Another example included a 1913 “Rose d’Iribe” day dress worn by Denise Poiret (wife of Paul Poiret) and a 1913 House of Drecoll silk dress. The smells found in both was applied as scented paint on the walls opposite of the display. Fashionable heiress Millicent Rogers was the subject of the “Scent of a Woman” section, with her worn garments including a 1938 Schiaparelli evening dress, 1943 Mainbocher cocktail apron, and 1942 cocktail hat. The six peak molecules found were: hexadecyl 2-ethylhexanoate (present in emollients,coconut oil, and cosmetics; palmitic acid (from plants, animals, microorganisms, and oils); butyl cellosolve (created when body sweat mixes with surfactants; menthadien-1-ol (present in decaying natural materials); beta-phellandrene (present in products containing pepper); and dodecane (present in plants, including ginger).

“All the molecules [in the exhibition] are real molecules found in the various items. What you are smelling is not fake but actual amplification of hidden information under the ’skin’ of the items,” Tolaas adds. “What all these smells do is bring back or reawaken hidden life in all the items of concern. Visitors can engage with the items and exhibition through emotions and memory in the most efficient way and start to imagine the people who have been wearing the various garments.”

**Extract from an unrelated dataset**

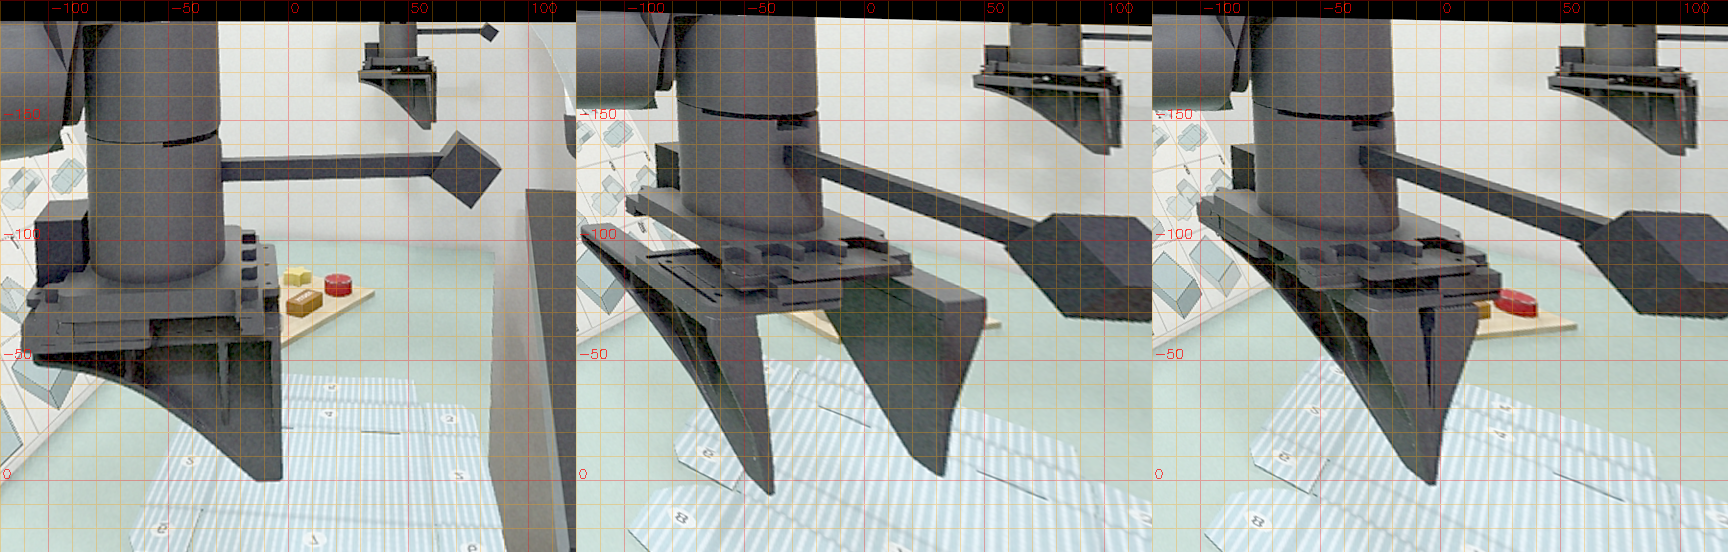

For Tolaas, the message of her smell projects for the show go beyond the walls of the Met museum. “We live in a world where we look at things and frame view. Smell embodiments bring immediate emotion to that understanding. Without an emotional reaction there is no action,” she concludes. “People love to smell real stuff. For the first time in history the Met is opening a new way of communication for their massive archive, and that is sending an incredible sign of change to the world. I am very thankful for being part of this change.”